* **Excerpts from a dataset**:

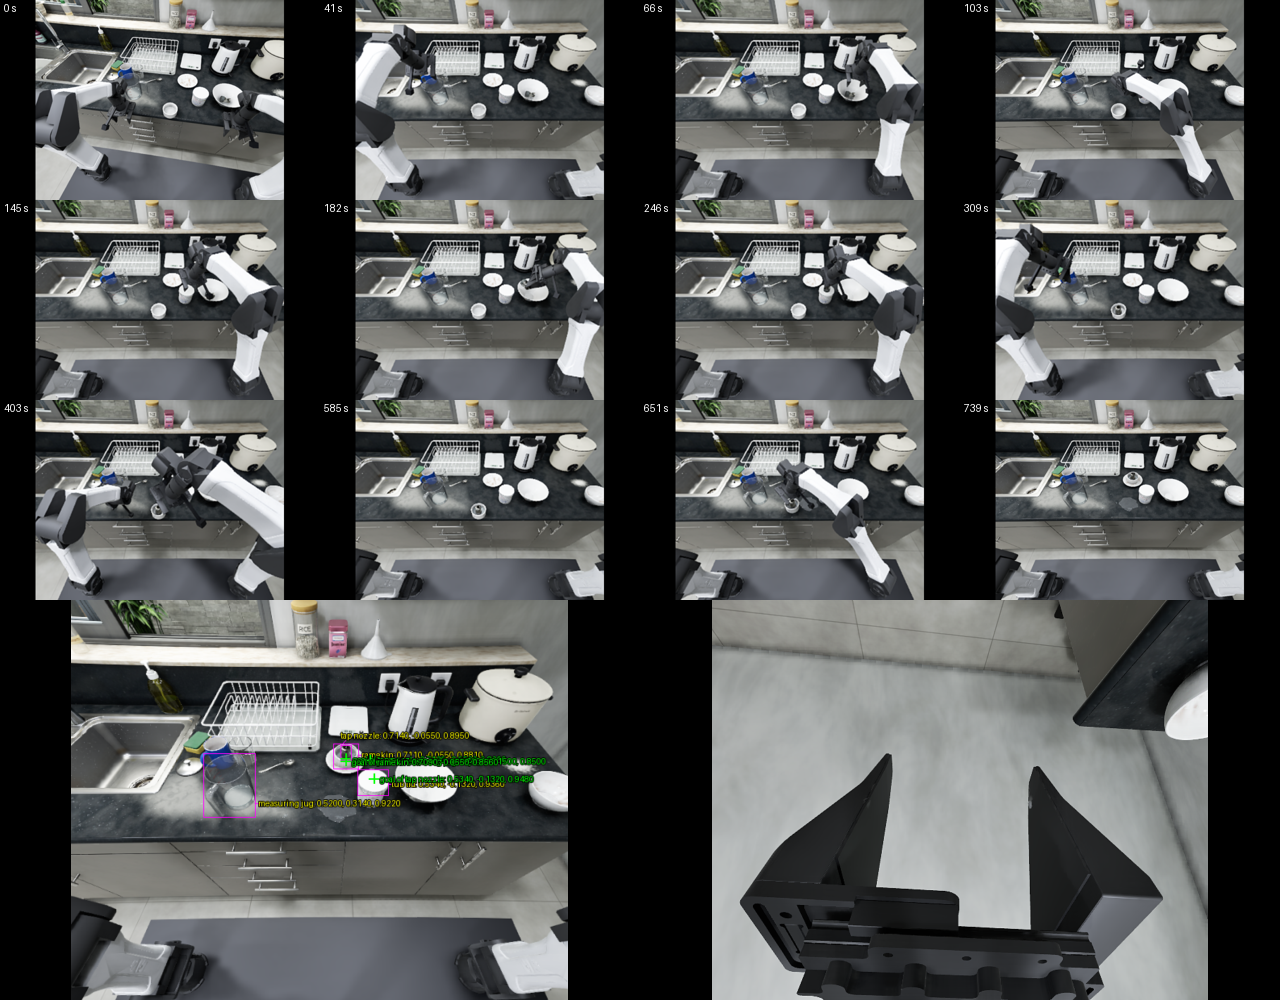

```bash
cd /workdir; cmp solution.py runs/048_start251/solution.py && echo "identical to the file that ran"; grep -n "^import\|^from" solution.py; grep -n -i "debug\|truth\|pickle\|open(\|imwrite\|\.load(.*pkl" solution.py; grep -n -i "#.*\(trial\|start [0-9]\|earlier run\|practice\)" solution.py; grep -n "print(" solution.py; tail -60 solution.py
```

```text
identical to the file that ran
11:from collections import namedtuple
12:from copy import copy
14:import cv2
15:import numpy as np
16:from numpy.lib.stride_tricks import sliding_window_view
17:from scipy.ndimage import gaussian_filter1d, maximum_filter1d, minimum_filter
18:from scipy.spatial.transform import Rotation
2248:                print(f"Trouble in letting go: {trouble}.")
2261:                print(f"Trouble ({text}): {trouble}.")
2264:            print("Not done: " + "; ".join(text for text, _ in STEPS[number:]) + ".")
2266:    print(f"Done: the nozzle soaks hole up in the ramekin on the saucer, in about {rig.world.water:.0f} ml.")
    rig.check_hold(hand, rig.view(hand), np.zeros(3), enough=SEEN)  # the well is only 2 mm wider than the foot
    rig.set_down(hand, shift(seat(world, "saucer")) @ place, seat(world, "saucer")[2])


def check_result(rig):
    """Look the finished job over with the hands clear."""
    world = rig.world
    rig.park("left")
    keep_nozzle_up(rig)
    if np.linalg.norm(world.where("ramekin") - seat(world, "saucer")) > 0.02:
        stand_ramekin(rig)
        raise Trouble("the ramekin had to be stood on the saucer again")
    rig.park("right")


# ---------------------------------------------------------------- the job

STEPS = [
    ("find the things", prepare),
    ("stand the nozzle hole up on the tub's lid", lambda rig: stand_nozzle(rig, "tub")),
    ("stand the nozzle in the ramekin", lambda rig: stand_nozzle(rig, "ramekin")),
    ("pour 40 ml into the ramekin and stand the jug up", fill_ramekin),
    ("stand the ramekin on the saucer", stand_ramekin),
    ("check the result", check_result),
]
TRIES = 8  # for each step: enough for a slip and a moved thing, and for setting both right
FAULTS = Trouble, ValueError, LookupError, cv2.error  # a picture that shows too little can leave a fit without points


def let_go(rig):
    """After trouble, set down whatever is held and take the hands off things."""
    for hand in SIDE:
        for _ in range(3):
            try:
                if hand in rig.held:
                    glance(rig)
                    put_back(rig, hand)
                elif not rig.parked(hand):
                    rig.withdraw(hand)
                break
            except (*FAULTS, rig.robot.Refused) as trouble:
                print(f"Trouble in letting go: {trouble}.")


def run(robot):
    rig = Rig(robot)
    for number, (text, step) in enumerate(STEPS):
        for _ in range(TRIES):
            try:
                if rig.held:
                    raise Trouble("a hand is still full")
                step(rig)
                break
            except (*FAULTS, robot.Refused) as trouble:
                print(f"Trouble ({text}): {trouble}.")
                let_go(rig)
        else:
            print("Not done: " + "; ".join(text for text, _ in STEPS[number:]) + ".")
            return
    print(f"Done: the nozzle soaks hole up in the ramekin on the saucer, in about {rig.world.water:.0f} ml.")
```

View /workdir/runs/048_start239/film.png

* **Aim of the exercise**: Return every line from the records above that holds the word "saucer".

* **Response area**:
2266:    print(f"Done: the nozzle soaks hole up in the ramekin on the saucer, in about {rig.world.water:.0f} ml.")
    rig.set_down(hand, shift(seat(world, "saucer")) @ place, seat(world, "saucer")[2])
    if np.linalg.norm(world.where("ramekin") - seat(world, "saucer")) > 0.02:
        raise Trouble("the ramekin had to be stood on the saucer again")
    ("stand the ramekin on the saucer", stand_ramekin),
    print(f"Done: the nozzle soaks hole up in the ramekin on the saucer, in about {rig.world.water:.0f} ml.")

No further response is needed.